发表刊物： ACS APPLIED MATERIALS & INTERFACES

收录刊物： SCIE、EI、PubMed、Scopus

卷号： 5

期号： 21

页面范围： 11184-11193

ISSN号： 1944-8244

关键字： supercapacitors; graphene; hole; doping

摘要： One great challenge for supercapacitor is to achieve high energy capacity and fast charge/discharge rates simultaneously. Porous graphene with large surface area is a promising candidate for electrode materials of supercapacitor. Using first-principles calculations and non-equilibrium Green's function technique, we have explored the formation energies, mechanical properties, diffusion behaviors and electrical conductance of graphene sheets with various hole defects and/or nitrogen doping.

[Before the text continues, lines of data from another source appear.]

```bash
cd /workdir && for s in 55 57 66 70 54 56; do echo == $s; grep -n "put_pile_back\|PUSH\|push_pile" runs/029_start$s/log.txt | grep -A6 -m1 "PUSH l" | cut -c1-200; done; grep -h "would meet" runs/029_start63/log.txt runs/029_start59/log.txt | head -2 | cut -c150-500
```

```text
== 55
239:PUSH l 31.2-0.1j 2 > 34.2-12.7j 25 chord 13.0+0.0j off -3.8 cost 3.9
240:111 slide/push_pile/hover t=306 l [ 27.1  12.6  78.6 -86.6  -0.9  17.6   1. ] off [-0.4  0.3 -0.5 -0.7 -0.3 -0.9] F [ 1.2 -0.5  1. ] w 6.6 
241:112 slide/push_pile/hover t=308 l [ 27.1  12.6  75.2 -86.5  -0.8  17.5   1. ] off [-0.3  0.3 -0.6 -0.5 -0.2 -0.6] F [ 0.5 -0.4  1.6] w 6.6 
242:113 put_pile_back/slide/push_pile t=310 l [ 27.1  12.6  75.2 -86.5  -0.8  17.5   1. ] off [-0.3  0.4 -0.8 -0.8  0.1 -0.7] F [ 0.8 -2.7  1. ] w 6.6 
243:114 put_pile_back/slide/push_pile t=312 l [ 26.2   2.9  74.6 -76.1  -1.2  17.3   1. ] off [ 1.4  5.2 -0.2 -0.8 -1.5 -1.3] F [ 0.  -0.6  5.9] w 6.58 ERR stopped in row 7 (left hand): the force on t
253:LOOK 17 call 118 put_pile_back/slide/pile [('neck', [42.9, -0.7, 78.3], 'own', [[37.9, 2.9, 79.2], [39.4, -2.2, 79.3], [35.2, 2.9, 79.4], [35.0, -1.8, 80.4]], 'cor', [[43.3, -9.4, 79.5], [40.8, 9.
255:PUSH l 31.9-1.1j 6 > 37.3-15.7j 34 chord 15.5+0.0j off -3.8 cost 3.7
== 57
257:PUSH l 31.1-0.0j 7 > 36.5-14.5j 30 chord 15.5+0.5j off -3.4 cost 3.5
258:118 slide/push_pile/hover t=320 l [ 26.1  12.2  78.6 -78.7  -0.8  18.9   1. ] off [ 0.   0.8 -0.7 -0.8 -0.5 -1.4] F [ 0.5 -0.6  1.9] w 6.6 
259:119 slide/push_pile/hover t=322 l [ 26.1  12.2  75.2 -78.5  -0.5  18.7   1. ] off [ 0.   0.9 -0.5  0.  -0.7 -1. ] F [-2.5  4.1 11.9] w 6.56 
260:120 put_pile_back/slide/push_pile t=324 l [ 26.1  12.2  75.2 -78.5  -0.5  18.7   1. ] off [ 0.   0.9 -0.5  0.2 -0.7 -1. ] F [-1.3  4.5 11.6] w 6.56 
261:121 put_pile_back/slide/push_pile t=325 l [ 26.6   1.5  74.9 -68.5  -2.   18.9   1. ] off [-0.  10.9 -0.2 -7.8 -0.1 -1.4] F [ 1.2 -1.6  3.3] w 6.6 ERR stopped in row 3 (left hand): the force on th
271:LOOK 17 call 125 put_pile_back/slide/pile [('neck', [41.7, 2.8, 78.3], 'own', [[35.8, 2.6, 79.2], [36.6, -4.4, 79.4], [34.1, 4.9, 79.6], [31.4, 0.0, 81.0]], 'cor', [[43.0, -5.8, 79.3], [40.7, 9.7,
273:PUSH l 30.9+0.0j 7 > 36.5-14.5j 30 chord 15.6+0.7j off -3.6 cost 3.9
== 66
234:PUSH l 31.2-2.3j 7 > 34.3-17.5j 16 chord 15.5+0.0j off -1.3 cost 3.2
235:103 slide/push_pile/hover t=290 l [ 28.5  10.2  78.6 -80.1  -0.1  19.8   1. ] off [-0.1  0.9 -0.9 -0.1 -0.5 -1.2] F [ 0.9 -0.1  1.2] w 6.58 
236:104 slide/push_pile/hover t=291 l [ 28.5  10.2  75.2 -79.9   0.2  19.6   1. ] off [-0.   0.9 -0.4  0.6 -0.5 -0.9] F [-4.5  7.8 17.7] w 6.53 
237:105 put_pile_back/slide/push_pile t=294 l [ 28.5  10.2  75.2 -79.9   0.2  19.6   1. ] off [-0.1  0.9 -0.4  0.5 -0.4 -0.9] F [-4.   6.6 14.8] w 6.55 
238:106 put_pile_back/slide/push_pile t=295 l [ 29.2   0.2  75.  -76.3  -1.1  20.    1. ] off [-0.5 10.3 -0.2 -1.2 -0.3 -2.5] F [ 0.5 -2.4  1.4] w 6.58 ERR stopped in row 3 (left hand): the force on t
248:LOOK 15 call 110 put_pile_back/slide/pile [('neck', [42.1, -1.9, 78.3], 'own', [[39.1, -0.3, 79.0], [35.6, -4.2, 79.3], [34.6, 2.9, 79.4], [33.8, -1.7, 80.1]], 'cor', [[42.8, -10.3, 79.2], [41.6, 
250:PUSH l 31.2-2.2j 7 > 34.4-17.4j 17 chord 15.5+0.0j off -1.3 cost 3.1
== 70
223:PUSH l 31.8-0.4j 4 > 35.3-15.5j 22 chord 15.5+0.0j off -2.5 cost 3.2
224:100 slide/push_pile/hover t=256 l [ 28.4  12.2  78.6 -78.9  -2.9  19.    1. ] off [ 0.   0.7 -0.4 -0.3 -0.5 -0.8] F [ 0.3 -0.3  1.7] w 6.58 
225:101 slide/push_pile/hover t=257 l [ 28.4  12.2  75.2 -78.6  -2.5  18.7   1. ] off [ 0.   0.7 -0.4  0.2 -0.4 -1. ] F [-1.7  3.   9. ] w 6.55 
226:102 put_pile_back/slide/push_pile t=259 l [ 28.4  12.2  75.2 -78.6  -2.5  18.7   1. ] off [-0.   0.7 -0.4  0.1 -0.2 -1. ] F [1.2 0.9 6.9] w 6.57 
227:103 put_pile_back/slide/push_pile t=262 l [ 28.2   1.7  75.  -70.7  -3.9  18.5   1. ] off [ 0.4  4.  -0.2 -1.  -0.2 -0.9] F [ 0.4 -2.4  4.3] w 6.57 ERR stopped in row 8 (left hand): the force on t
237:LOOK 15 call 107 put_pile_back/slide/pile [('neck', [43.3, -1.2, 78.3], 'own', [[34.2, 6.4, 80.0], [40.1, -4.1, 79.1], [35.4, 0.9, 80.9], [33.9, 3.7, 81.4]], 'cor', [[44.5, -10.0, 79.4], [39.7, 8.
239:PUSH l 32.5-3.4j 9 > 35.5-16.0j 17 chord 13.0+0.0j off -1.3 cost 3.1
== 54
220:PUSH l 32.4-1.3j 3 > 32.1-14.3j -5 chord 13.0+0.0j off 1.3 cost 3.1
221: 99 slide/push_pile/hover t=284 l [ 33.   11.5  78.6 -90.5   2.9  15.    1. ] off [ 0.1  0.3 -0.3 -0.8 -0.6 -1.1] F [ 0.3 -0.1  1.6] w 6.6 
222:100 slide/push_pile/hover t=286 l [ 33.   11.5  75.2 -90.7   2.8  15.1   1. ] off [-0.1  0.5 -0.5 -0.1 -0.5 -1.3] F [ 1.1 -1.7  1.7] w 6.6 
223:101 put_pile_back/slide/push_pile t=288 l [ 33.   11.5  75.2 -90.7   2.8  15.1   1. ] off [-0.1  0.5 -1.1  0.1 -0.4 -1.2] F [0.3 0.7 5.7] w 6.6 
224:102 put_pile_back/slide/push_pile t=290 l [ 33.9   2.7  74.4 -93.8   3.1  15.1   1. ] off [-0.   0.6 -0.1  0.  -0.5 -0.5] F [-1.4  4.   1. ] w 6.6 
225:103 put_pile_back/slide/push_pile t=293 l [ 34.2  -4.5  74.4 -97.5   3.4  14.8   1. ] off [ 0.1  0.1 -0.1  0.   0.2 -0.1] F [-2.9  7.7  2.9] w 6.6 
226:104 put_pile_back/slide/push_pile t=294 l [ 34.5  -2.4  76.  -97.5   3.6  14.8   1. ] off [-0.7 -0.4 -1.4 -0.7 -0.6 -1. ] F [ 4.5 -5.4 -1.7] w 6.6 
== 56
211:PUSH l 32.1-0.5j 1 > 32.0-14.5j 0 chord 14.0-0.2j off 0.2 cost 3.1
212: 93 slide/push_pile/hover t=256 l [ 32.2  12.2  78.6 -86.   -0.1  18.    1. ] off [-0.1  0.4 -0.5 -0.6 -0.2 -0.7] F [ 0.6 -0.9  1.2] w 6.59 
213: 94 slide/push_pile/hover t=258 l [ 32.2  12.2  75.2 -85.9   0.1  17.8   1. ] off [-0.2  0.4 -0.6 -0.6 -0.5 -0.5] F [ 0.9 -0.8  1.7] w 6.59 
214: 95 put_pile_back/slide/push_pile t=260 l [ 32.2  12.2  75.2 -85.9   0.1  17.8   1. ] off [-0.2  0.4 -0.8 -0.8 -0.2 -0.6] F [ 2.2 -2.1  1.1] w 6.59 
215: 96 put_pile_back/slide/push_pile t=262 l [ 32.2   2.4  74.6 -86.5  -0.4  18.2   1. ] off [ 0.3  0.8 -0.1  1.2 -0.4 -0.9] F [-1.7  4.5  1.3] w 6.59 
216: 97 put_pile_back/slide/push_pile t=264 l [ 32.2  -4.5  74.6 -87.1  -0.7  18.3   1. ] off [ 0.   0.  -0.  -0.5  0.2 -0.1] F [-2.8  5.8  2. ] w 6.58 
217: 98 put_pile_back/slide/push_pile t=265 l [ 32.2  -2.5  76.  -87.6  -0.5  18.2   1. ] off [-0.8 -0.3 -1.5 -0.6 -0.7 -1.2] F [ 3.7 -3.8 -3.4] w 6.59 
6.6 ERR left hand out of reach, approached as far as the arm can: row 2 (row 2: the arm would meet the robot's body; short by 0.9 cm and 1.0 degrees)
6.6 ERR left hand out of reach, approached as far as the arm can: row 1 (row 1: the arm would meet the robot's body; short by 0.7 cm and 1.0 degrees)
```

Interestingly, graphene sheets with pyridinic-like holes (especially hexagonal holes) can be more easily doped with nitrogen and still retain the excellent mechanical properties of pristine graphene that is beneficial for the long cycle life. Porous graphene electrode with moderate hole diameter of 4.2-10 angstrom facilitates efficient access of electrolyte and exhibit excellent rate capability. In addition, doping with nitrogen as electron donors or proton attractors leads to charge accumulation and generates higher pseudocapacitance. Transmission coefficients of N-doped graphene sheets with pyridinic-like holes are only moderately reduced with regard to that of pristine geometry parameters. Overall, N-doped graphene with pyridinic-like holes exhibits energy storage in supercapacitor devices.